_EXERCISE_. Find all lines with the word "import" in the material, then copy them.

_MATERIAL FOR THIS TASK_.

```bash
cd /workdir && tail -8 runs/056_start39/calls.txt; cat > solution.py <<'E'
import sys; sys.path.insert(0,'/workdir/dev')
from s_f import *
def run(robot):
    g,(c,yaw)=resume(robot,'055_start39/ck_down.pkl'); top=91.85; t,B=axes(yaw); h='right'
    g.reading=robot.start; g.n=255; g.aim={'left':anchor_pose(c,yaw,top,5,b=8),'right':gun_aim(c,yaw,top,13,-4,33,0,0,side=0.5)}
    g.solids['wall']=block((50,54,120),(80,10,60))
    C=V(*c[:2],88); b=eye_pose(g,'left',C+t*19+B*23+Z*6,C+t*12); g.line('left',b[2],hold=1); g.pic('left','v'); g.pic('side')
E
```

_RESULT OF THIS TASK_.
import sys; sys.path.insert(0,'/workdir/dev')
from s_f import *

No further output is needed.